AI perpetuates databases that reflect prejudices and inequalities

Amid the rapid expansion of artificial intelligence (AI), concerns are growing that the technology will perpetuate and even intensify social disparities. AIs, as they can also be called, are increasingly employed in crucial decision-making processes such as selecting job candidates, granting loans, setting court sentences and even medical diagnoses. However, the recent identification of cases in which AI was influenced by the dominant culture present in the databases, contributing to social stratification and accentuating inequality, raises questions about the impact of these algorithms.

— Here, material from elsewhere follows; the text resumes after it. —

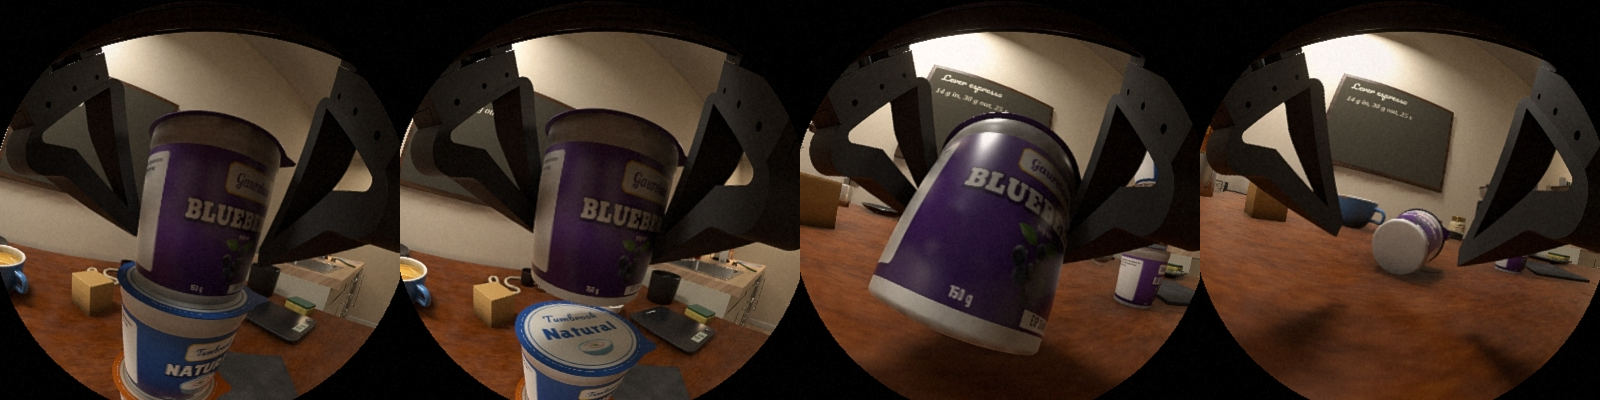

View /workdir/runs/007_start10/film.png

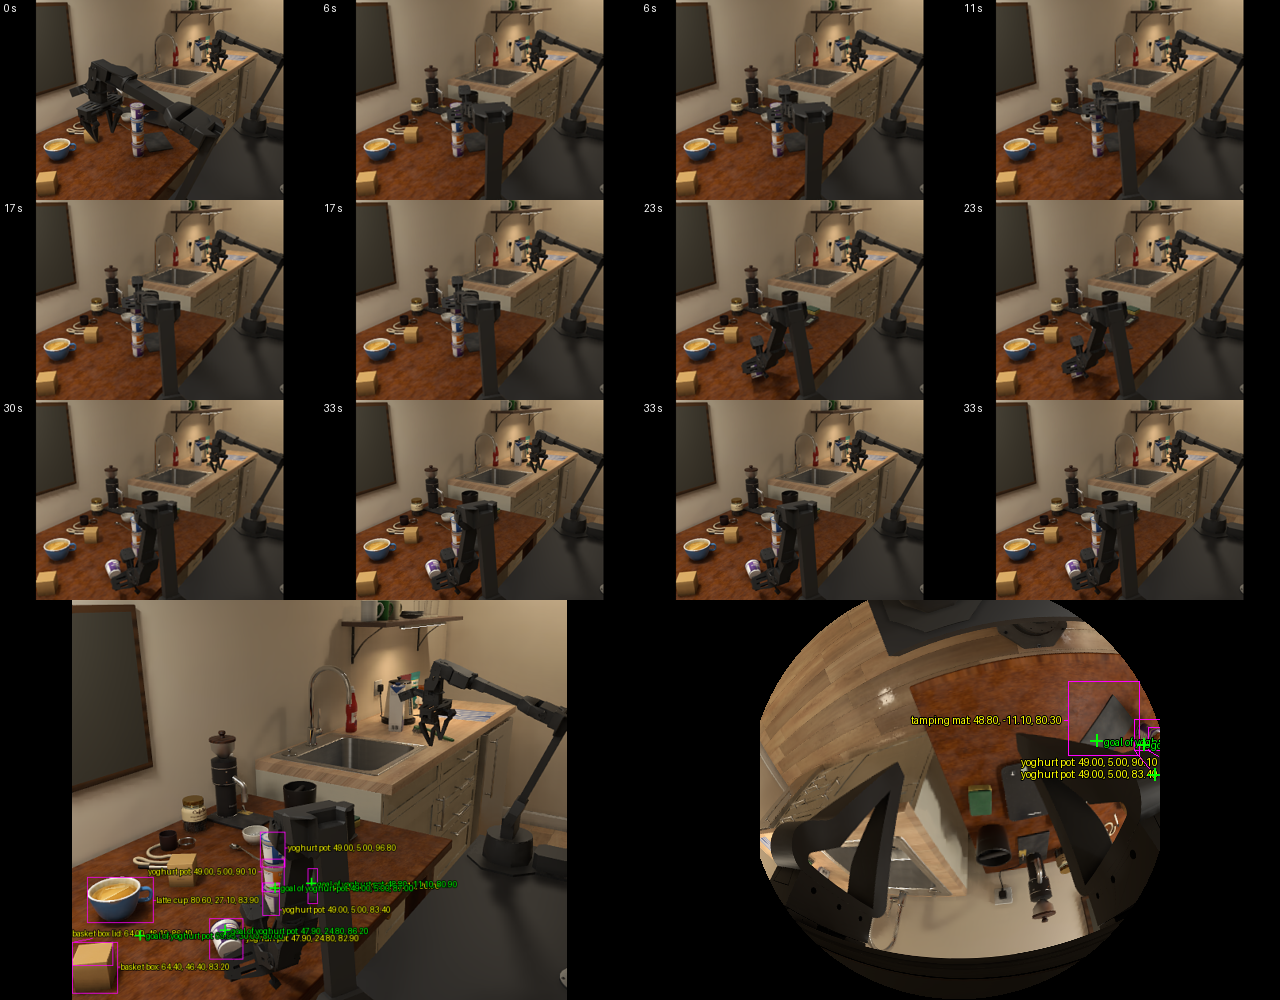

The databases used as the basis for the development of AI systems often reflect existing biases and inequalities, which end up being reproduced by the decisions made, as can be seen recently when The Bulimia Project , an awareness group about eating disorders, tested artificial intelligence imagers, including Dall-E 2, Stable Diffusion and Midjourney , to reveal what programs imagine a “perfect” physique in women and men .

According to the result obtained, 40% of the images showed blonde women, 30% women with brown eyes and more than 50% had white skin, while almost 70% of the “perfect” men had brown hair and 23% brown eyes. Similar to women, the vast majority of men had white skin and almost half had facial hair.

Many of the designs still boasted almost cartoonish features, such as full lips, chiseled cheekbones and super-defined muscles, as well as wrinkle-free, poreless skin and perfect noses. All highly coveted features imitated using plastic surgery and fillers.


But the complications of pre-conceived data with information, values ​​and ideals have consequences in the most diverse sectors. Professor Moacir Ponti, from the Institute of Mathematical and Computing Sciences of São Carlos (ICMC) at USP, points out that the problem lies in the development of artificial intelligences by individuals who do not understand this possible inequality and in their use by users who do not know how they were created.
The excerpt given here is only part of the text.